A hierarchical optimization scheme proposed by Todorov et al. 2005 has the structure shown (from Todorov 2005). The low-level control provides plant control u(v,x) and abstracts and delivers information suited to the high-level control y(x). The high-level controller achieves an optimal feedback control by treating the low-level control and physical plant and an augmented plant through control v(y) which modified low-level control behavior u(v,x). The spinal frog will presumably exhibit u(0,x), or at least a static y(y) effect in this scheme.

New motor behaviors could thus be built in such a hierarchical control (1) using the augmented plant by gradual extensions derived from the prior low level basis of built-in motor primitives, or (2) by adding controls and new sets of task-dependent primitives using the other control options presented by the augmented plant. Indeed to build a repertoire that fully utilizes the possibilities of the anatomical motor apparatus may need both approaches, for the reasons described above. In such a scheme many ‘task-dependent primitives’ might be constructed in the higher centers of the hierarchy. It has been argued that in cortex/cerebellar/basal ganglia systems there may be many more such ‘task-dependent primitives’ than muscles. This matches very well with Hughling Jackson’s perspective. However, presumably, in early learning, using the low level basis will initially be simpler than identifying controls de-novo from within the potentially highly redundant circuitry and biomechanics.

Spinal cord and corticospinal development and plasticity in relation to modularity in mammals

Low-level spinal control systems do show significant plasticity on several different time-scales.

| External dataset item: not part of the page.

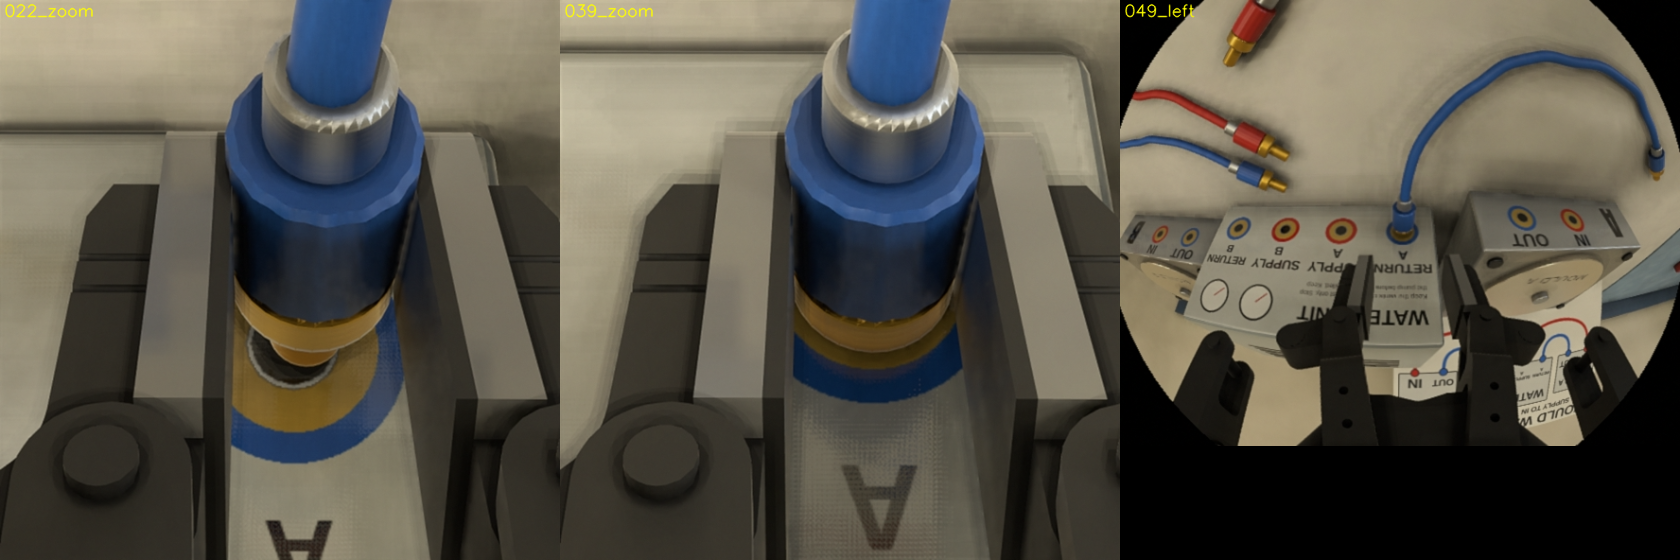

Mechanisms to alter spinal pathways fairly permanently as well as transiently exist (see Wolpaw, 2007). Many of these are supervisory descending controls. However, even the isolated spinal cord has plastic mechanisms supporting some local but ill-defined optimality (see Grau et al. 2006). The goals of intrinsic low-level or spinal plasticity may be simply to support motor execution by the evolutionarily defined structures. For example, in invertebrates, in stomatogastric ganglia of crustacean adult pattern generation may operate and self-adjust within a contiguous region of the adjustable neural parameter space (see Prinz 2006; Marder and Goaillard, 2006). However, we do not know if development and adult maintenance of low level motor patterns, in most animals, admit multiple solutions and allow significant parameter wandering. The circuitry could potentially remain in flux in a contiguous ‘null-space’ domain in the neural parameter space where pattern, primitive or task performance is unaffected. This has been suggested by Bizzi and colleagues in the cortex (Rokni et al. 2007) but might partly hold even in low-level spinal circuitry.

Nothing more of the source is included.